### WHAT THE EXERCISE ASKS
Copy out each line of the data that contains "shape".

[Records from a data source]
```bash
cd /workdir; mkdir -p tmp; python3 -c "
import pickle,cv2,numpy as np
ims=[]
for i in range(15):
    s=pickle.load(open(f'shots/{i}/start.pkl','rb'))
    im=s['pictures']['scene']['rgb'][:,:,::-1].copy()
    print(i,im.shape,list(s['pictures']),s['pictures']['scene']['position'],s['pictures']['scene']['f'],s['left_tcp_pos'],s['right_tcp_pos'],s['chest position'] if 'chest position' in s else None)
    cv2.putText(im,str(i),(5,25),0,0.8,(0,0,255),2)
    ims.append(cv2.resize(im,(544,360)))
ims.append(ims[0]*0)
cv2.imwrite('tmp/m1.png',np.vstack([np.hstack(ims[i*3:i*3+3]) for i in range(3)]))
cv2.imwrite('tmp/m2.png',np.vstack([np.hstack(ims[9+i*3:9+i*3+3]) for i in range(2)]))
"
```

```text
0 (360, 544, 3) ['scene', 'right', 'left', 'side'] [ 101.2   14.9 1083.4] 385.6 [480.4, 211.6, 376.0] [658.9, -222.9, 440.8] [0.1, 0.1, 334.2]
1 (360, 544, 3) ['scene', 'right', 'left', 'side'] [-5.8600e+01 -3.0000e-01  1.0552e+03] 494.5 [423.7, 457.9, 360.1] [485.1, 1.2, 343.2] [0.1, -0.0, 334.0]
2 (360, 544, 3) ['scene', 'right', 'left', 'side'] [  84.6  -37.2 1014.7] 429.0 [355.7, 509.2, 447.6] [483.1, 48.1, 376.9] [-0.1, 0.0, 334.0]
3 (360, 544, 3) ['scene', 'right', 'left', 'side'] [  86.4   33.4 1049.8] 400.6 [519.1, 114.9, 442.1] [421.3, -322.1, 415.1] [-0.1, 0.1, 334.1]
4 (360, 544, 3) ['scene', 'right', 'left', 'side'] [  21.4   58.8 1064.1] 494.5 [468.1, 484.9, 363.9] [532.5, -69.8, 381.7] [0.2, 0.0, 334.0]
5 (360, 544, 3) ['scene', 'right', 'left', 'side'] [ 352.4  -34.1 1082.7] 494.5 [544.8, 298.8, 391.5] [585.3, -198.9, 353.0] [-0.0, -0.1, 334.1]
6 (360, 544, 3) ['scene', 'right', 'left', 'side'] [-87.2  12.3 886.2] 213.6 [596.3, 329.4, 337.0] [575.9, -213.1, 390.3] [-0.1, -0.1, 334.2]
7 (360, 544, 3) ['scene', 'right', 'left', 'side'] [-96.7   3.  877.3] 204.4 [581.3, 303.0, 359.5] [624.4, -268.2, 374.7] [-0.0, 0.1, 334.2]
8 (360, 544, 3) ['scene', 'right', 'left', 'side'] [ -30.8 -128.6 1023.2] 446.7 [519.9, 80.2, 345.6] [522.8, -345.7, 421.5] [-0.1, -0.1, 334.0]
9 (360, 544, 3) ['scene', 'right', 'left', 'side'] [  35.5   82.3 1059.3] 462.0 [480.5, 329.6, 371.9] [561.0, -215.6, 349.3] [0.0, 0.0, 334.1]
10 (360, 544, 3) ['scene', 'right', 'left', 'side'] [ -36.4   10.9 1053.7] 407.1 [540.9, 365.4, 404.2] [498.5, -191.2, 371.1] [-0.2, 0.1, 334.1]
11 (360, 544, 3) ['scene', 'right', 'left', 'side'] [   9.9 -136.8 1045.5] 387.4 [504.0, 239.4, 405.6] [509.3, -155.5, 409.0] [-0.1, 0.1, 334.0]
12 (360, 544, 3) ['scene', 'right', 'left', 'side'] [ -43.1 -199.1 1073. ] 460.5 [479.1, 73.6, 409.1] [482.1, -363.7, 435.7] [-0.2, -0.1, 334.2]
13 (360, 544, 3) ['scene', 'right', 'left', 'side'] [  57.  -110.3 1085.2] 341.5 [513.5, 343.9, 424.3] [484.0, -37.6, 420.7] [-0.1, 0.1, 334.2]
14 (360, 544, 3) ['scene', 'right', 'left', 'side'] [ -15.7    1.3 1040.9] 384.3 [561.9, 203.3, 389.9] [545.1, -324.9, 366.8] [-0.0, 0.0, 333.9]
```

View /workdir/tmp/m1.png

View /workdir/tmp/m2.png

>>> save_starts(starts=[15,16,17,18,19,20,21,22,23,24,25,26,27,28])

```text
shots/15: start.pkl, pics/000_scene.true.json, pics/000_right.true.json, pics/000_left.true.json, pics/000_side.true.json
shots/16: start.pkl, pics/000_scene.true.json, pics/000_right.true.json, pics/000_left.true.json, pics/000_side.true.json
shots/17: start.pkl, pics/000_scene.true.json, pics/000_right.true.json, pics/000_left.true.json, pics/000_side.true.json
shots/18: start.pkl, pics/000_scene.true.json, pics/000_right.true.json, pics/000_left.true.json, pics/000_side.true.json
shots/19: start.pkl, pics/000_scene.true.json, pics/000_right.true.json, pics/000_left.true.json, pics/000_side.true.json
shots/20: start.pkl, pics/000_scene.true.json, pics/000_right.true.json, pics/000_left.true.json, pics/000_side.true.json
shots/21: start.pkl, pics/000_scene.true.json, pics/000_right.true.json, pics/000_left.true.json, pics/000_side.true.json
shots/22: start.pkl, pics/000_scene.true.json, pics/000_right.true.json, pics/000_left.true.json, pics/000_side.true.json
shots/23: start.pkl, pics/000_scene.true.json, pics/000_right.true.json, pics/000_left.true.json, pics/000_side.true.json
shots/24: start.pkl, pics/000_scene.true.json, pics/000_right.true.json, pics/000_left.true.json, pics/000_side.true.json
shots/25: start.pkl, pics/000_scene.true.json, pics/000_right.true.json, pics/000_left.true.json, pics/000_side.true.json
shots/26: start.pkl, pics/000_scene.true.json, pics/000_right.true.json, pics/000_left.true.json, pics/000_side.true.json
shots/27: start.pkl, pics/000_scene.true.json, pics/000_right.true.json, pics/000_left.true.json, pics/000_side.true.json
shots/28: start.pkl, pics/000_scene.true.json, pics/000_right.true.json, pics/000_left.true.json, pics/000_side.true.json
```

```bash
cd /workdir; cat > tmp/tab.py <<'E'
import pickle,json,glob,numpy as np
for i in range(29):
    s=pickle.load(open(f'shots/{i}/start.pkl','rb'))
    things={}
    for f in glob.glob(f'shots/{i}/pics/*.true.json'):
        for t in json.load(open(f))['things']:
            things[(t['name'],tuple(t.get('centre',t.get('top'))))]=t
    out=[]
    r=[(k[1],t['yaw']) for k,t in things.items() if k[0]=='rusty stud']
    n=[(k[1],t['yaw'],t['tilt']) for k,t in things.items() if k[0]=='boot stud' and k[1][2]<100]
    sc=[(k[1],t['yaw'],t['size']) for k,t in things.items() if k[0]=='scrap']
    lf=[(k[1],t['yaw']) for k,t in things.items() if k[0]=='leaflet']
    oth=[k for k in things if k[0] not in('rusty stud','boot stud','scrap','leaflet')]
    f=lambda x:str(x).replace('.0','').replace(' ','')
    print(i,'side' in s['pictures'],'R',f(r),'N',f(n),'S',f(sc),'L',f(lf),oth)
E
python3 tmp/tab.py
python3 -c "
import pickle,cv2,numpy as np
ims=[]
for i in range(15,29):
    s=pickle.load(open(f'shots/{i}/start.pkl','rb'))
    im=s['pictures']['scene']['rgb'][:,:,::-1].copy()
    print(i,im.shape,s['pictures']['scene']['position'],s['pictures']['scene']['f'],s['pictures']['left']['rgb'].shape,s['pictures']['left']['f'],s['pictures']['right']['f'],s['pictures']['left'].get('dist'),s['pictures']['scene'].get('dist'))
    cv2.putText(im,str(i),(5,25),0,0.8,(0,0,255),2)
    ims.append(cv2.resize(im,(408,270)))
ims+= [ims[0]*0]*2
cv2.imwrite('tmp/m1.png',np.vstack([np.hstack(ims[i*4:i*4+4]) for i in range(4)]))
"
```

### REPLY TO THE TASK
    print(i,im.shape,list(s['pictures']),s['pictures']['scene']['position'],s['pictures']['scene']['f'],s['left_tcp_pos'],s['right_tcp_pos'],s['chest position'] if 'chest position' in s else None)
    print(i,im.shape,s['pictures']['scene']['position'],s['pictures']['scene']['f'],s['pictures']['left']['rgb'].shape,s['pictures']['left']['f'],s['pictures']['right']['f'],s['pictures']['left'].get('dist'),s['pictures']['scene'].get('dist'))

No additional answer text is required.